Mercury pollution has impaired rivers, lakes, streams and even oceans, making certain fish unsafe to eat. The Earthjustice/EIP study will show that the toxic mercury emissions from cement kilns far exceed EPA estimates. It also will raise major questions regarding the adequacy of cement companies’ mercury reporting. The report from the two groups outlines the steps that federal and state officials should take now to deal with this major public health threat.

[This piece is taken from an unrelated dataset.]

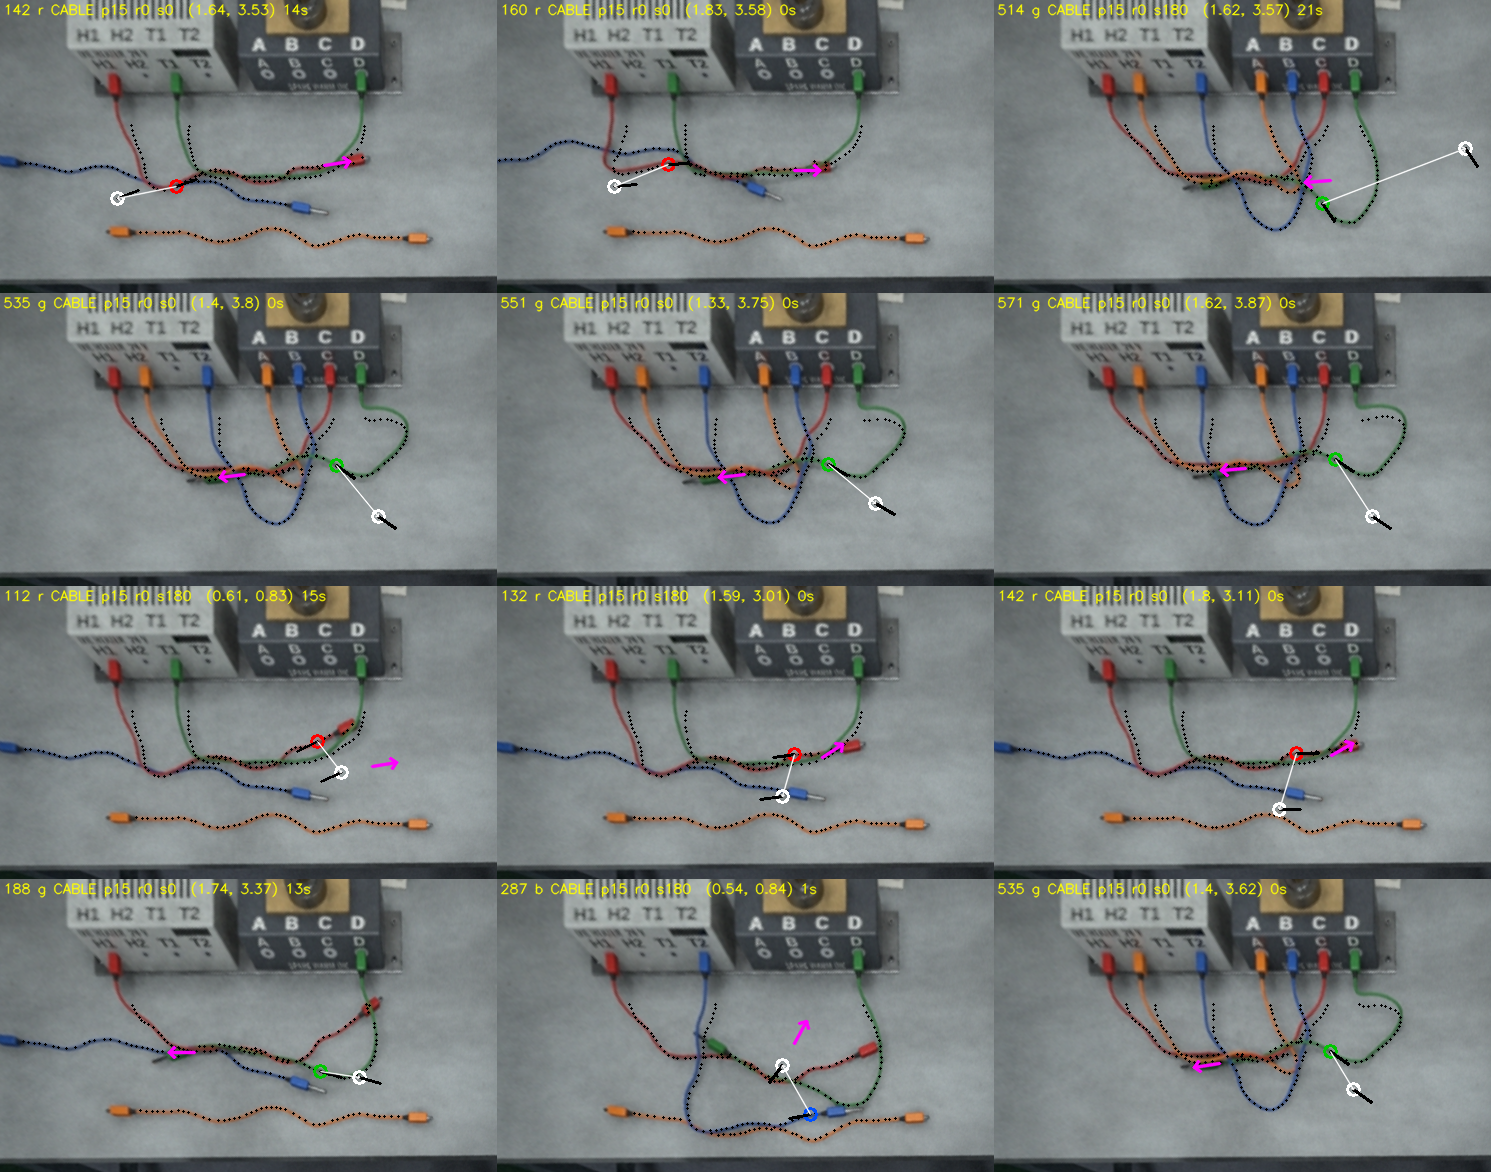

Mercury is a dangerous neurotoxin, interfering with the brain and nervous system. According to the report, kilns are considered the top unregulated source of dangerous a pollutant that acts as a neurotoxin.

Exposure to mercury can be particularly hazardous for pregnant women and small children. During the first several years of life, a child’s brain is still developing and rapidly absorbing nutrients. Prenatal and infant mercury exposure can cause mental retardation, cerebral palsy, deafness, and blindness.The EPA estimates that 15% of women of childbearing age, or one out of every six, have enough mercury in their blood to put a baby at risk of cognitive and developmental damage.

Mercury poses a threat to adult men, as well as women and children. In adults, mercury poisoning can adversely affect fertility and blood pressure regulation and can cause memory loss, tremors, vision loss, and numbness of the fingers and toes.

An online news conference will be held on July 23, 2008 at 1:30 p.m. EDT in conjunction with the release of the report. Anyone interested in participating in the news conference (with full, two-way Q&A) can call 800-860-2442 and ask for the “cement kiln toxic pollution study” news event.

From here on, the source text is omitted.